Dear Susanna [so the letter read], There's a new man in your house at Farnham. His name is John Hathaway, but he's made all over and it was high time. I say it's the hand of God! He won't own up that it is, but I'm letting him alone, for I've done quarreling, though I don't like to see a man get religion and deny it, for all the world like Peter in the New Testament. If you have n't used up the last one of your seventy-times-sevens, I think you'd better come back and forgive your husband. If you don't, you'd better send for your son. I'm willing to bear the burdens the Lord intends specially for me, but Jack belongs to you, and a good-sized heavy burden he is, too, for his age. I can't deny that, if he is a Hathaway. I think he's the kind of a boy that ought to be put in a barrel and fed through the bunghole till he grows up; but of course I'm not used to children's ways.

Be as easy with John at first as you can. I know you 'll say I never was with my husband, but he was different, he got to like a bracing treatment, Adlai did. Many's the time he said to me, “Louisa, when you make up our minds, I'm always contented.” But John is n't made that way. He's a changed man; now, what we've got to do is to keep him changed. He does n't bear you any grudge for leaving him, so he won't reproach you.

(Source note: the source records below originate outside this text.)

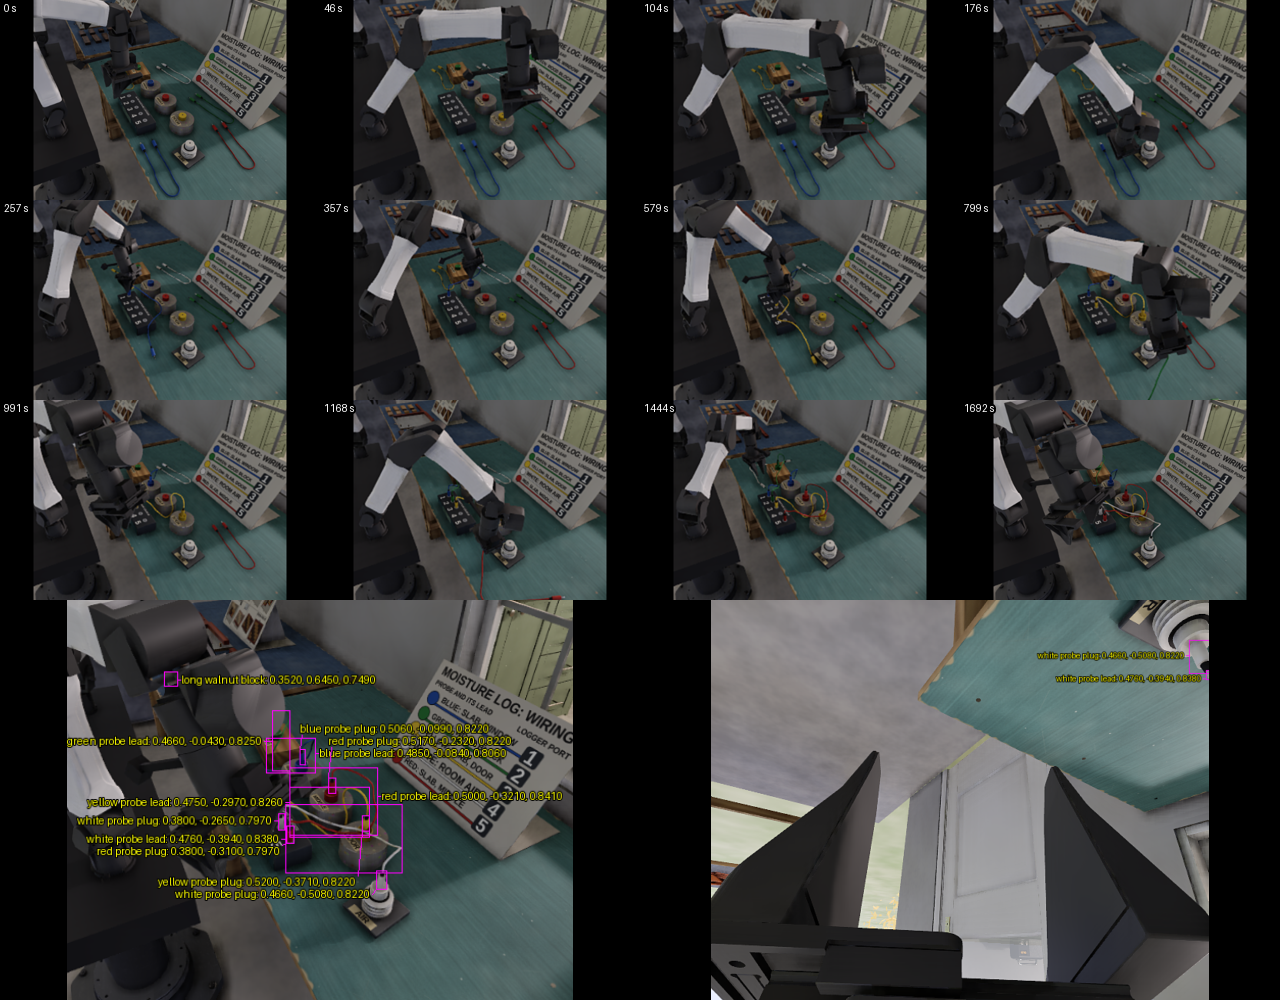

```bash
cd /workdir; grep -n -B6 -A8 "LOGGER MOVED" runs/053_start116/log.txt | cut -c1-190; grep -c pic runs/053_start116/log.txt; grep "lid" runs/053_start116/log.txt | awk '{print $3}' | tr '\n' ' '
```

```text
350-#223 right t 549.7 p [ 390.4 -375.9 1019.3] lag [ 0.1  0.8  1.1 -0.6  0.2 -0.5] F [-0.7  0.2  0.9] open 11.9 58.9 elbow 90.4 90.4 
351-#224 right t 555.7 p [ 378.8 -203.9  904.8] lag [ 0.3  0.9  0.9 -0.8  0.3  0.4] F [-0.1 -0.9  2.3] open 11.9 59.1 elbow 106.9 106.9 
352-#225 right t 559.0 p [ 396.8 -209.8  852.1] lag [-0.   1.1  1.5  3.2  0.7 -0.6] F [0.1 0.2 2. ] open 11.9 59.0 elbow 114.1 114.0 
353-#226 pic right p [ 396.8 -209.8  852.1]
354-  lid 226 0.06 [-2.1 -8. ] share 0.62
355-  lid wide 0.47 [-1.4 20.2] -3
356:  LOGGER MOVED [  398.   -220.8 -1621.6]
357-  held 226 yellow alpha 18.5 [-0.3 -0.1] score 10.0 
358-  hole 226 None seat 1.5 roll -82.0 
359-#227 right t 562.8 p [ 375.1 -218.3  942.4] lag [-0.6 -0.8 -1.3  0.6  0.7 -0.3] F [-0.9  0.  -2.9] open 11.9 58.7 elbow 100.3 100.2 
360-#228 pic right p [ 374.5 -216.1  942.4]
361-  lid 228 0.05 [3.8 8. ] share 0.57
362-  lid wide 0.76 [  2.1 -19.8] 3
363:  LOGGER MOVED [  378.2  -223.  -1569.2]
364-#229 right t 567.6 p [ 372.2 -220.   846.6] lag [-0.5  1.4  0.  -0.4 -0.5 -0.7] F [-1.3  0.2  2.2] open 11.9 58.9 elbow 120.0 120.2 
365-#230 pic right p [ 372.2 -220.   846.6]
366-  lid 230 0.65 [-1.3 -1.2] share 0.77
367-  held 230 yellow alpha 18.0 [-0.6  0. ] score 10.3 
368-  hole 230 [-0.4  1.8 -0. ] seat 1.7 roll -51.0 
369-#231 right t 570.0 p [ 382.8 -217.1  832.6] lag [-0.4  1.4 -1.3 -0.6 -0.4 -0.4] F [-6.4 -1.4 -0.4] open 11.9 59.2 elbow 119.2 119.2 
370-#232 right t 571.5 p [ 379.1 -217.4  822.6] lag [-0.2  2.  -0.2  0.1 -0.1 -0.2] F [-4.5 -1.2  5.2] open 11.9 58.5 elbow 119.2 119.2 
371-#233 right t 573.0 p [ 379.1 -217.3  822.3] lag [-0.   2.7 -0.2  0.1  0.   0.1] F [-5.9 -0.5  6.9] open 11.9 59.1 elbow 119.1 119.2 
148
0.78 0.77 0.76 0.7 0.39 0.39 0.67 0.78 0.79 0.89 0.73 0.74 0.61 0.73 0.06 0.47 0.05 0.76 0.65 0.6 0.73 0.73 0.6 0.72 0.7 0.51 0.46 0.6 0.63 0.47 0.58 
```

Hoping to see you before long, I am,

Yours as usual,

Louisa Banks.

[ [!-- H2 anchor --] ]

XI. “The Open Door”

On the Saturday evening before the yearly Day of Sacrifice the spiritual heads of each Shaker family called upon all the Believers to enter heartily next day into the humiliations and blessings of open confession.

The Sabbath dawns upon an awed and solemn household. Footfalls are hushed, the children's chatter is stilled, and all go to the morning meal in silence. There is a strange quiet, but it is not sadness; it is a hush, as when in Israel's camp the silver trumpets sounded and the people stayed in their tents. “Then,” Elder Gray explained to Susanna, “a summons comes to each Believer, for all have been searching the heart and scanning the life of the months past. Softly the one called goes to the door of the one appointed by the Divine Spirit, the human representative who is to receive the gift of the burdened soul. Woman confesses to woman, man to man; it is the open door that leads to God.”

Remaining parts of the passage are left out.